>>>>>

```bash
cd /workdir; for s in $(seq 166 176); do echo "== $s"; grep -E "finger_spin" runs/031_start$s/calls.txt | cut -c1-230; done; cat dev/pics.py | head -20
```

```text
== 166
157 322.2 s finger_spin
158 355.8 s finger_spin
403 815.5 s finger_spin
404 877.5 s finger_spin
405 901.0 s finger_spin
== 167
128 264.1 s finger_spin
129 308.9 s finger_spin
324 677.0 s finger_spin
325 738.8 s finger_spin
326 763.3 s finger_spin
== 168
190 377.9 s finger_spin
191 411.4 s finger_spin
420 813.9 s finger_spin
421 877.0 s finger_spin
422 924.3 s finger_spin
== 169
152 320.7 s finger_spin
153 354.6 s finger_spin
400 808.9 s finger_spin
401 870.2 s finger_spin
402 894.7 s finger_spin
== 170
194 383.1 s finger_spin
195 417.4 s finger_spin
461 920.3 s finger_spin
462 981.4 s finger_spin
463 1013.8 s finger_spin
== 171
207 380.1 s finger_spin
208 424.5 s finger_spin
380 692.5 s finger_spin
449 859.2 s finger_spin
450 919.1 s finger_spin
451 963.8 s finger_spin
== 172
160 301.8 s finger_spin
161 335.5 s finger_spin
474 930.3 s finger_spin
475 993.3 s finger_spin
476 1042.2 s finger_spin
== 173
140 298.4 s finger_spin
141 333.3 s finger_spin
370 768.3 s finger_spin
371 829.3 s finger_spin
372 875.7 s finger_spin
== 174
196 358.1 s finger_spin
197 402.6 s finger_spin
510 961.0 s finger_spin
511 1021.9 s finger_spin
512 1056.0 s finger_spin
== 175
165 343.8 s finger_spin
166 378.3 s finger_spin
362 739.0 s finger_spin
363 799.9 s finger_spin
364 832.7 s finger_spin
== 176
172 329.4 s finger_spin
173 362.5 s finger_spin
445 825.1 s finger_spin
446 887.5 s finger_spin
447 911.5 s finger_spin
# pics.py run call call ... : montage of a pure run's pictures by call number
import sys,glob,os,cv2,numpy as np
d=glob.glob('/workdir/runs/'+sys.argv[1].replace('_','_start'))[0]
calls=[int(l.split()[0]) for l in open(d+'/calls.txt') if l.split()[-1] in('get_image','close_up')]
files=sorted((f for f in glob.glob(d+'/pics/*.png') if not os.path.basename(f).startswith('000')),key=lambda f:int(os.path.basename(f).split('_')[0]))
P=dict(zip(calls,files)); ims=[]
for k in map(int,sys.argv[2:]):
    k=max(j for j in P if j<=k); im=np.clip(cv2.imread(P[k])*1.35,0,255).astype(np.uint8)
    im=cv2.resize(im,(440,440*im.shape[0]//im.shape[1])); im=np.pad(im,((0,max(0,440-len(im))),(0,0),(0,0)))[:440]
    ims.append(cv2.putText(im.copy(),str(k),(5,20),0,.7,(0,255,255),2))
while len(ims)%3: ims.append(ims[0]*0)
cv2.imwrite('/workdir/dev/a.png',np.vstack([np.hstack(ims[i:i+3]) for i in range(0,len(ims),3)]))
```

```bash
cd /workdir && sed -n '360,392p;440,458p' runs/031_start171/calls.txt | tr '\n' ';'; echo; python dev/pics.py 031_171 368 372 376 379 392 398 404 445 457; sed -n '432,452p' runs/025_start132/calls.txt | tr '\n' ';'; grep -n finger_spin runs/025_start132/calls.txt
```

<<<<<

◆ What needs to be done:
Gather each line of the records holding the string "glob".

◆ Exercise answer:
import sys,glob,os,cv2,numpy as np
d=glob.glob('/workdir/runs/'+sys.argv[1].replace('_','_start'))[0]
files=sorted((f for f in glob.glob(d+'/pics/*.png') if not os.path.basename(f).startswith('000')),key=lambda f:int(os.path.basename(f).split('_')[0]))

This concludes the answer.